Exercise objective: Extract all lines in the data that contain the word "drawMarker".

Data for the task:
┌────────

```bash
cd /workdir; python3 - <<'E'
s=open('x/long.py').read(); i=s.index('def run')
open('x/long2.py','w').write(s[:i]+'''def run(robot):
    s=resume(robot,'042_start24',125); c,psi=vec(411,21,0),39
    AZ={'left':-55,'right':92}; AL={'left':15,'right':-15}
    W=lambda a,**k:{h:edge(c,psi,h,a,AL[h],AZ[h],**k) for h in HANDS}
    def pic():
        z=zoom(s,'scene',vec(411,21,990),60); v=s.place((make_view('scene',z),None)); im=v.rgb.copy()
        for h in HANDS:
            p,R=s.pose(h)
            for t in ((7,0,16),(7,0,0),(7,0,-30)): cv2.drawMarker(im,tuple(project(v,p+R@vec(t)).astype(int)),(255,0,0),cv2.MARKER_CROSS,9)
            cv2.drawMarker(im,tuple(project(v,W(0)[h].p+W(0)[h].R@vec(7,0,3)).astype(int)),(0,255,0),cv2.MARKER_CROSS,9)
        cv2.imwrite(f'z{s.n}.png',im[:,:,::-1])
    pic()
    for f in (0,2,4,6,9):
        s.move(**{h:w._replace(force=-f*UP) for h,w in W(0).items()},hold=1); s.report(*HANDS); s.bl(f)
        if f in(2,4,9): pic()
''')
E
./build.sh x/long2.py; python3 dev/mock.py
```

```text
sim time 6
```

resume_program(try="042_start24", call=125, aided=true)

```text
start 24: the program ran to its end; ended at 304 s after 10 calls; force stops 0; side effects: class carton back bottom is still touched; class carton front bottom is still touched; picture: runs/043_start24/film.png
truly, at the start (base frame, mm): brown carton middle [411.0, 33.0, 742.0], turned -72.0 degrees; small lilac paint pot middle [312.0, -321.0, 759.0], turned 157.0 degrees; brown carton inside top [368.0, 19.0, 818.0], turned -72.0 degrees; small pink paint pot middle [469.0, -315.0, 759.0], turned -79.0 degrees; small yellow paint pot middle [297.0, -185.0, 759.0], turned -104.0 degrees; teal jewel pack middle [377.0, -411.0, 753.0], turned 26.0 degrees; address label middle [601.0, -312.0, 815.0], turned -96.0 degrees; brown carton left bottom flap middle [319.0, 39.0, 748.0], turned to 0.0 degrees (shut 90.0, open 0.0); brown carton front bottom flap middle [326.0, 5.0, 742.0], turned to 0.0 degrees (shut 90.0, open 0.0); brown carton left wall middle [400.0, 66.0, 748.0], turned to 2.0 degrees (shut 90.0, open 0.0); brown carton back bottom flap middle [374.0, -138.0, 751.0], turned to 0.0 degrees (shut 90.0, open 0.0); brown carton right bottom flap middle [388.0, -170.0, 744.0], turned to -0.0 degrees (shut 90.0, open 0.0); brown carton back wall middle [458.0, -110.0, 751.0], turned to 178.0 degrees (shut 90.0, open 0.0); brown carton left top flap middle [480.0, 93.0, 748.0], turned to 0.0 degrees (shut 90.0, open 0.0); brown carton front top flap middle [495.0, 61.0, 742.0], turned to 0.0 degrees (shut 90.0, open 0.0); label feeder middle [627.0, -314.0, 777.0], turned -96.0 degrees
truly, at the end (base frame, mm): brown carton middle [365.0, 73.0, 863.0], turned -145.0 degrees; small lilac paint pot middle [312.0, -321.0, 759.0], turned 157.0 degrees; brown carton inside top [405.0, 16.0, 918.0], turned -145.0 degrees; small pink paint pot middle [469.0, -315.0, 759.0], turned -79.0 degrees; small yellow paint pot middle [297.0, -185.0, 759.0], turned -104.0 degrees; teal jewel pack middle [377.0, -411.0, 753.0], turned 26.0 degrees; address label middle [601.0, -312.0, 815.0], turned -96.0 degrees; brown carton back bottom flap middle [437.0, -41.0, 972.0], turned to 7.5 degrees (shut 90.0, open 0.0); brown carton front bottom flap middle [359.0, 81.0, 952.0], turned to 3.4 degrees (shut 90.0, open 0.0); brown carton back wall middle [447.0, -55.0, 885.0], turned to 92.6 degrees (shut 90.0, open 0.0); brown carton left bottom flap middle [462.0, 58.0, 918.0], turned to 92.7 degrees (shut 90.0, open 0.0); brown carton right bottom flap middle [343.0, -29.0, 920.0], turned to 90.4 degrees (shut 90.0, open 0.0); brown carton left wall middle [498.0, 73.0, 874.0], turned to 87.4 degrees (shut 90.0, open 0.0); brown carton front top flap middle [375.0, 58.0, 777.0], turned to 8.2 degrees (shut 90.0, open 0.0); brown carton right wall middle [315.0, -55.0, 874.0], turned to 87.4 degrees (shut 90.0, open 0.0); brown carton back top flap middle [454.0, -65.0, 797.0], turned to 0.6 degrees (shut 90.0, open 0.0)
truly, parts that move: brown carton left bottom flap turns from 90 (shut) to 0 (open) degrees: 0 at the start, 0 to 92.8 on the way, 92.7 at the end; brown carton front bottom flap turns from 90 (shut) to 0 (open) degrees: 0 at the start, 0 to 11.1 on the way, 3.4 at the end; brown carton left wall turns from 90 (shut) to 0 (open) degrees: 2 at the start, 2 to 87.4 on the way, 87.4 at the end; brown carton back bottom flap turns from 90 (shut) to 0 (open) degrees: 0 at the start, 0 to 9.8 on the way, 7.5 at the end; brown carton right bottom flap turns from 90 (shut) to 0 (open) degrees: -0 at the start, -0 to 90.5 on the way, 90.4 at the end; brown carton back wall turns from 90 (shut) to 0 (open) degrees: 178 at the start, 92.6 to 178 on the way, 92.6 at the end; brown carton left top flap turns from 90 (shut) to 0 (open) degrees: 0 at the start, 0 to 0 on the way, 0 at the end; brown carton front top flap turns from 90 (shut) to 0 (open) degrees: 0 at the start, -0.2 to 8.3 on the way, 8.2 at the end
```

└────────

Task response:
            for t in ((7,0,16),(7,0,0),(7,0,-30)): cv2.drawMarker(im,tuple(project(v,p+R@vec(t)).astype(int)),(255,0,0),cv2.MARKER_CROSS,9)
            cv2.drawMarker(im,tuple(project(v,W(0)[h].p+W(0)[h].R@vec(7,0,3)).astype(int)),(0,255,0),cv2.MARKER_CROSS,9)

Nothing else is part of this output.